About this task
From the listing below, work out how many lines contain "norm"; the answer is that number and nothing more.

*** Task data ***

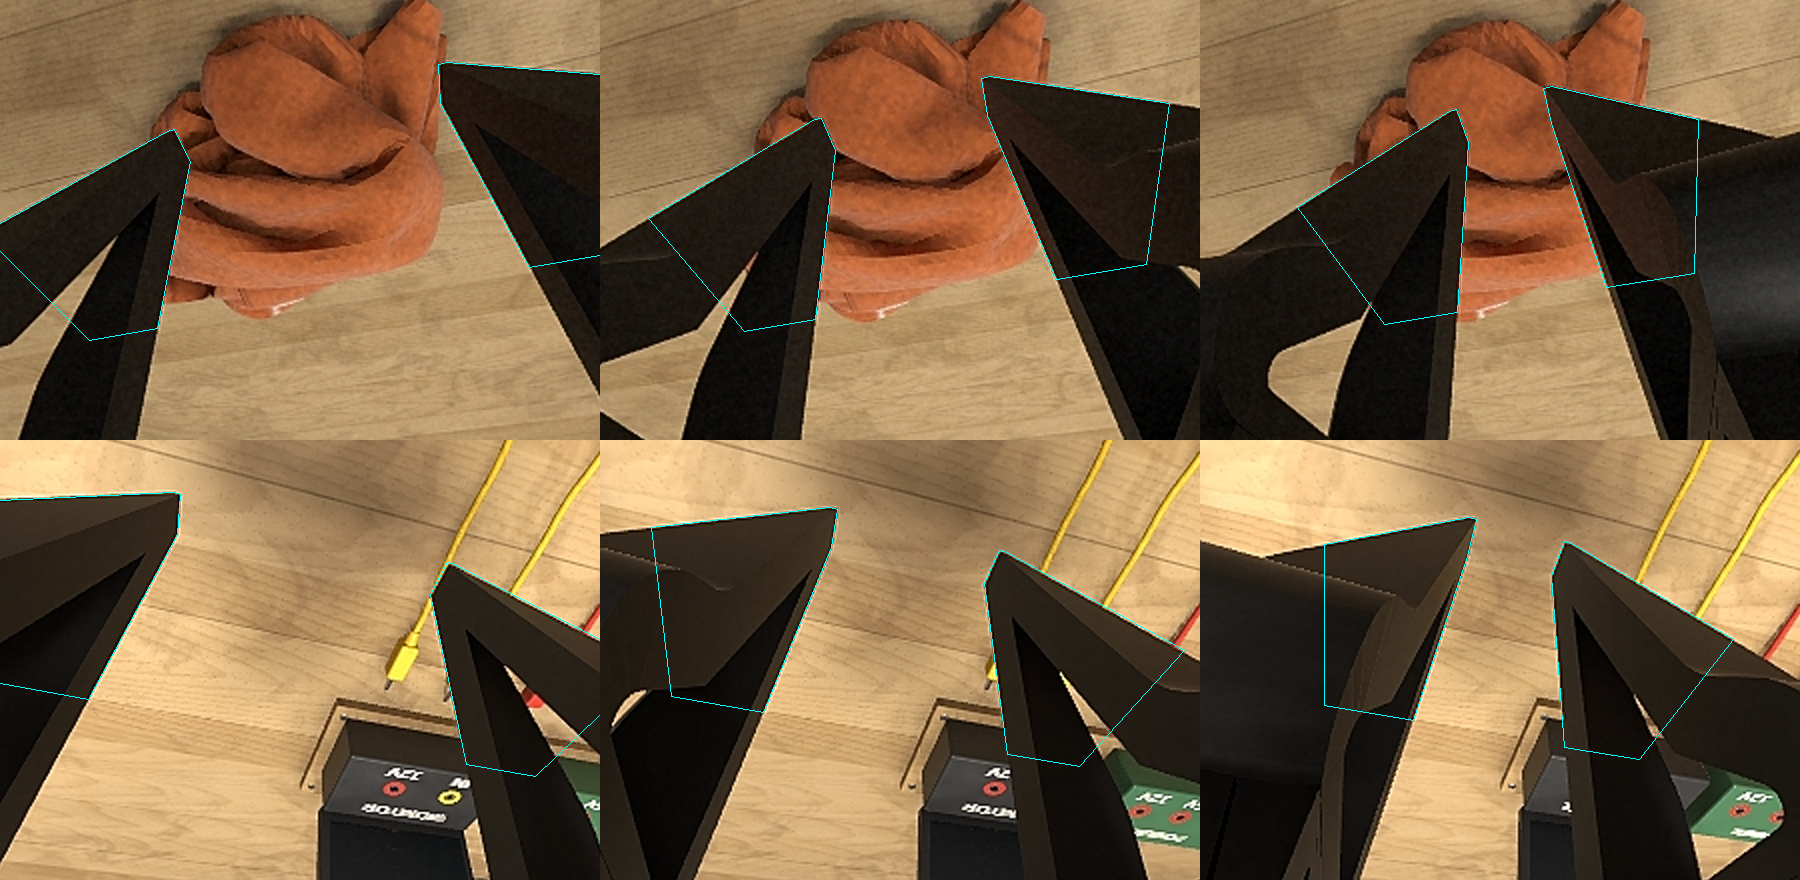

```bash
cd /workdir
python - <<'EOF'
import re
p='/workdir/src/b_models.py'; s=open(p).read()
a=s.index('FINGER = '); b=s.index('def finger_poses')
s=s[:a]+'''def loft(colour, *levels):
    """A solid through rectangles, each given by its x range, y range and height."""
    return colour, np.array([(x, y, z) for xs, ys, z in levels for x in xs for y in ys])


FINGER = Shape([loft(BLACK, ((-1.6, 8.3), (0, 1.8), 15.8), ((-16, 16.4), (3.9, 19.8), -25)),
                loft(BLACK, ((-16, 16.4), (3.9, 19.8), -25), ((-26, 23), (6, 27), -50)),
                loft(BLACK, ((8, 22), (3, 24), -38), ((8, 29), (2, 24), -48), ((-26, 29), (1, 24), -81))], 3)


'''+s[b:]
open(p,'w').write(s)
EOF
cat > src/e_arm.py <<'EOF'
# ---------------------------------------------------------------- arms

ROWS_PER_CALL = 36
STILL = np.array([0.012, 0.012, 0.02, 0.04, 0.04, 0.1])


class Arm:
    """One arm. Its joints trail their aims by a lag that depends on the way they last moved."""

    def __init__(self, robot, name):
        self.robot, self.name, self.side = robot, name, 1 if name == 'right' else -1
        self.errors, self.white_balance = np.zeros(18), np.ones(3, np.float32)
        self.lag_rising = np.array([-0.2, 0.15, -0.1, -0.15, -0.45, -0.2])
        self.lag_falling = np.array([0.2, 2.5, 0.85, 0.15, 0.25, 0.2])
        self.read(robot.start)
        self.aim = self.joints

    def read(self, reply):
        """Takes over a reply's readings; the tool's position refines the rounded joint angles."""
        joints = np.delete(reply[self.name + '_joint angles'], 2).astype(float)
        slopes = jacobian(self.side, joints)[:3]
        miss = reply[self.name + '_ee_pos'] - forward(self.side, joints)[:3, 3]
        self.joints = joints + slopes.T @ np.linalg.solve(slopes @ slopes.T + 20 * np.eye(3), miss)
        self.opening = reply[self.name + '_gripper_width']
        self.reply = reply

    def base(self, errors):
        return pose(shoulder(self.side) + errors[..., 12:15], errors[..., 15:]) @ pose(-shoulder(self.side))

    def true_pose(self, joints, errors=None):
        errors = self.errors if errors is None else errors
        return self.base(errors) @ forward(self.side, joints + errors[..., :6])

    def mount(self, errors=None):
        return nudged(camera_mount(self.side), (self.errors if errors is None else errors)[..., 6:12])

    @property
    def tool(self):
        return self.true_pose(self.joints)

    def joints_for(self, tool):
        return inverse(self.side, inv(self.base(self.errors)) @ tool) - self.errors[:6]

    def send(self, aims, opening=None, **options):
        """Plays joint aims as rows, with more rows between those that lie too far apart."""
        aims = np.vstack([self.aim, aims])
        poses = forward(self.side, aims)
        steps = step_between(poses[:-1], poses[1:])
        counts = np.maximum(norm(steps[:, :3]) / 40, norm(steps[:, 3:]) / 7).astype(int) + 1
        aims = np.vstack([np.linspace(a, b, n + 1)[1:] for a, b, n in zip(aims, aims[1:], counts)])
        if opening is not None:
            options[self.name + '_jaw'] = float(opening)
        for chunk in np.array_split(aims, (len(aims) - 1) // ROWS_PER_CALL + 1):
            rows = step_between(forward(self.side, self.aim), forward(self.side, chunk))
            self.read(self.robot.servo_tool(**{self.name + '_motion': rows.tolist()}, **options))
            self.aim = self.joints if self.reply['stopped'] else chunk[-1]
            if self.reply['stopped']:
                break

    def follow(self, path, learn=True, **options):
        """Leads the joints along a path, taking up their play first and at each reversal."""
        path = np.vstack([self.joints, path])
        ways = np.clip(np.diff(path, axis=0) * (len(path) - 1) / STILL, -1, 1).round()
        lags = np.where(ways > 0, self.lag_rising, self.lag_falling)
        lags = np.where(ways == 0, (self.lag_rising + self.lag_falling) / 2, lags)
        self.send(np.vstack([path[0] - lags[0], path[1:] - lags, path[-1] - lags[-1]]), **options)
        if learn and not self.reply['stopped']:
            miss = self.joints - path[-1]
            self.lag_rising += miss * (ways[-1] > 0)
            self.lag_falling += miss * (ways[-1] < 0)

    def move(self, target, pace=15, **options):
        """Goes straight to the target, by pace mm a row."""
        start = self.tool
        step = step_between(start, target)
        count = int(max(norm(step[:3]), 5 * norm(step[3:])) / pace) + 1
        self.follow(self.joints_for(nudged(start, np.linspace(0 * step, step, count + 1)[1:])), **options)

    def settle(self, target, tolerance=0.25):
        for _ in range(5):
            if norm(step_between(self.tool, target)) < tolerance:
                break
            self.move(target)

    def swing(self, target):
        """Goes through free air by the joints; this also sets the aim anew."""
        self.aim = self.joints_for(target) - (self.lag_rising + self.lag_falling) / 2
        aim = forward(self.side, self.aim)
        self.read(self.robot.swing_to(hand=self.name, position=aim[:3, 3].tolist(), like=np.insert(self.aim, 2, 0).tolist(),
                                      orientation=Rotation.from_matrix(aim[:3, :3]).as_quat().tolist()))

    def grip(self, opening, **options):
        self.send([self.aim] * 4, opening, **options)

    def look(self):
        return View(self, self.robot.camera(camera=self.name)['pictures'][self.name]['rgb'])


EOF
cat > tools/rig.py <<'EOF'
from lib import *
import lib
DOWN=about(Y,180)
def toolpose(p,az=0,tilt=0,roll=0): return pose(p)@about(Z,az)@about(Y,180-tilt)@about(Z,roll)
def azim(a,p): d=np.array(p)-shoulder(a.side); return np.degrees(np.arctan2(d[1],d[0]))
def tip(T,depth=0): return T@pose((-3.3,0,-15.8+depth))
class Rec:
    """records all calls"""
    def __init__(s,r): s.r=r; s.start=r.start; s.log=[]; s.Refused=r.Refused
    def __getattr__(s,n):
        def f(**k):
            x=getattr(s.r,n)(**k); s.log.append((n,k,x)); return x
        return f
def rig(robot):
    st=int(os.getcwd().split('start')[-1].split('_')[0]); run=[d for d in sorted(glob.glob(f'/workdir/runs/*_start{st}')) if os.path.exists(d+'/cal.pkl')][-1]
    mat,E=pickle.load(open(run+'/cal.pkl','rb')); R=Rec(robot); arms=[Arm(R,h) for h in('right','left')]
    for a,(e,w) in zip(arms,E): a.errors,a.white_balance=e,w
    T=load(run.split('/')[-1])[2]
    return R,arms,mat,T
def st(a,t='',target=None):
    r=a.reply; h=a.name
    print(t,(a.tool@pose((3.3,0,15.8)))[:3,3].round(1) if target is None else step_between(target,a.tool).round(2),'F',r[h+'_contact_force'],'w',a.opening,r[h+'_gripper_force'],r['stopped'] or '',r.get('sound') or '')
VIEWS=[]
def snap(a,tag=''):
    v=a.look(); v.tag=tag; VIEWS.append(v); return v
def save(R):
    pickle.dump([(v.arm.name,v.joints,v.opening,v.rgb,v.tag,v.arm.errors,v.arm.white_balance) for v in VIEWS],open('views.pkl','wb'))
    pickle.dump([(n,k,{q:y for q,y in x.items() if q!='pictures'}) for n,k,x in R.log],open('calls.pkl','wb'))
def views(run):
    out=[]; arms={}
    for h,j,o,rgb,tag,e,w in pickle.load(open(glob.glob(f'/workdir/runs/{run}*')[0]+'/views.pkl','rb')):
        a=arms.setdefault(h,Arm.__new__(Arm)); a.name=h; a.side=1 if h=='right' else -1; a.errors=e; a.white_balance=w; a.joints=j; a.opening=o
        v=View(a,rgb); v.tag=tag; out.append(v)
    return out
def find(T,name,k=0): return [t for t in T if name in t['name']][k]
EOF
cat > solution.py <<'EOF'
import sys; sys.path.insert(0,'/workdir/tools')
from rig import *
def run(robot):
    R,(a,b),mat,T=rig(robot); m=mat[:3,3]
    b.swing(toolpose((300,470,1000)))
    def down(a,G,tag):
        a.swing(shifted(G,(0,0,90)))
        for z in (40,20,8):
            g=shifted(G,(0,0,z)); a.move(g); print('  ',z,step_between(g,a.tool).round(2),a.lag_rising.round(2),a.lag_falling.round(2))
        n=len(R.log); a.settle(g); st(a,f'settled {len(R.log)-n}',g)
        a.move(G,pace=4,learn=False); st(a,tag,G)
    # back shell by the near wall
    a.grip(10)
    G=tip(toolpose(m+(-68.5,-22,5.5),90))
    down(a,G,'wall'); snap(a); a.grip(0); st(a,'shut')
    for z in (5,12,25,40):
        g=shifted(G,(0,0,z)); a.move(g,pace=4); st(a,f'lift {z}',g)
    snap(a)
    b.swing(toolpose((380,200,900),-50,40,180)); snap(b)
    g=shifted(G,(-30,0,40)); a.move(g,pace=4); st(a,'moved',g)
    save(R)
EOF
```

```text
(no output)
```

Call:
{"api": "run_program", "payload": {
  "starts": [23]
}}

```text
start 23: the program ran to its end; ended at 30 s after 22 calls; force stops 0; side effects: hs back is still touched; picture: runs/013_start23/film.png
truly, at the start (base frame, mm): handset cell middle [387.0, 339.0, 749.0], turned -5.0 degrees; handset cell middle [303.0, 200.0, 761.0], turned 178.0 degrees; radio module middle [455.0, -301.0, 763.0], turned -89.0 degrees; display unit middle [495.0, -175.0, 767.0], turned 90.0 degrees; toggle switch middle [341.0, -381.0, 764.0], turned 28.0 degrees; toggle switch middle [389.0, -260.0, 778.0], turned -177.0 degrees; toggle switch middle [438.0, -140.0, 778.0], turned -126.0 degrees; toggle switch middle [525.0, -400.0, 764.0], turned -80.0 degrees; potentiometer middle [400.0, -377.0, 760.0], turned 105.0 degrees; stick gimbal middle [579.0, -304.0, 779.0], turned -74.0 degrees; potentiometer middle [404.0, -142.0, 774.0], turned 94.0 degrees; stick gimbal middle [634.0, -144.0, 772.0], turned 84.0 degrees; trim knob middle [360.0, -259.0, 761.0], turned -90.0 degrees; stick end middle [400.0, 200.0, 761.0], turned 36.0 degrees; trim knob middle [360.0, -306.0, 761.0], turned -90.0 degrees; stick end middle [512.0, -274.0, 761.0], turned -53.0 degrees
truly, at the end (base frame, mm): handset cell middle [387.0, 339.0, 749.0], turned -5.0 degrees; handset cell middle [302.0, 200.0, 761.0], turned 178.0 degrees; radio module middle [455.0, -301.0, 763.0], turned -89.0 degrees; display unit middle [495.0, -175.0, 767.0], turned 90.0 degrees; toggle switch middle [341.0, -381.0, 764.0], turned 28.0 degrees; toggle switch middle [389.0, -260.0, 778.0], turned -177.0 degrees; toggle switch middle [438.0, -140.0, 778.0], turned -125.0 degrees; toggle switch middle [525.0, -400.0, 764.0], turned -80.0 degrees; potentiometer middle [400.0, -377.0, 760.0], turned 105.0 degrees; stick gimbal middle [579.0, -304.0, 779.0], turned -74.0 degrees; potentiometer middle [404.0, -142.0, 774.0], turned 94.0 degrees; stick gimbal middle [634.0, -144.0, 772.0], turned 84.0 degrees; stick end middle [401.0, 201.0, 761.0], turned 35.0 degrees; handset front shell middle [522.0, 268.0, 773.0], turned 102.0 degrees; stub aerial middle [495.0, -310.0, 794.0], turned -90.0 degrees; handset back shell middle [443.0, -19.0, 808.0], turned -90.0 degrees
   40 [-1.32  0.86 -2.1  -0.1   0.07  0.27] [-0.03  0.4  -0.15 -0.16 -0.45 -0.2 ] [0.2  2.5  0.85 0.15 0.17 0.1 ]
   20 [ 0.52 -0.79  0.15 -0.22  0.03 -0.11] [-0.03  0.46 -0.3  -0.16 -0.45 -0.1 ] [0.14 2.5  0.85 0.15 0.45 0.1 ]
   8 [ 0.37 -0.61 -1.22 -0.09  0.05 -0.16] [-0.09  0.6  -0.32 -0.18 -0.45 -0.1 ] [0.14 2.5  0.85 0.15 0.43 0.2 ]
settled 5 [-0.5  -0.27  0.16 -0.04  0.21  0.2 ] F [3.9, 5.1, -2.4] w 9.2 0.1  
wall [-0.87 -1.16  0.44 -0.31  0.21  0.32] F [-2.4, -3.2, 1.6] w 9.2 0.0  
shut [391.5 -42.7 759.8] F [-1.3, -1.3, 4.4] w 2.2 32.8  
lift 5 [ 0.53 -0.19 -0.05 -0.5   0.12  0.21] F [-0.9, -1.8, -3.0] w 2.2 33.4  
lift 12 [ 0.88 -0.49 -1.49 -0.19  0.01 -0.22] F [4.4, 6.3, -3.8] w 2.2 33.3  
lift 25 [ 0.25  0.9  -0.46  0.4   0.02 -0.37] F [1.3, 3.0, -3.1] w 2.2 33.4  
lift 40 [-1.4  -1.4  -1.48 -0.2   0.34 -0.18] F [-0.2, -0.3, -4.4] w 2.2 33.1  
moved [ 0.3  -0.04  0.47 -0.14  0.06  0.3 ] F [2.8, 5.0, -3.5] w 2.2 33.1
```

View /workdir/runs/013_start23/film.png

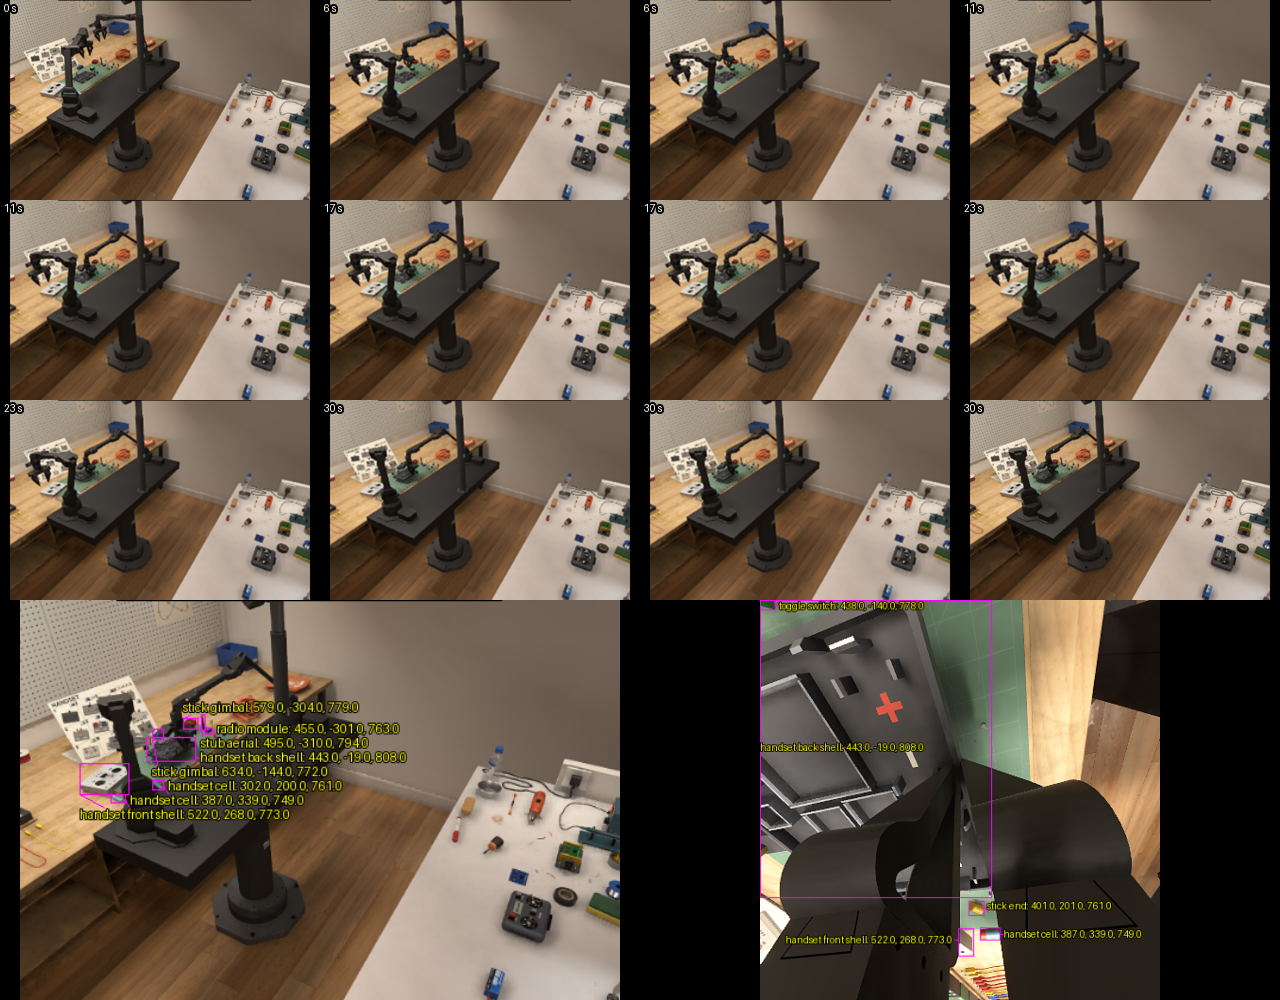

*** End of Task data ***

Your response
3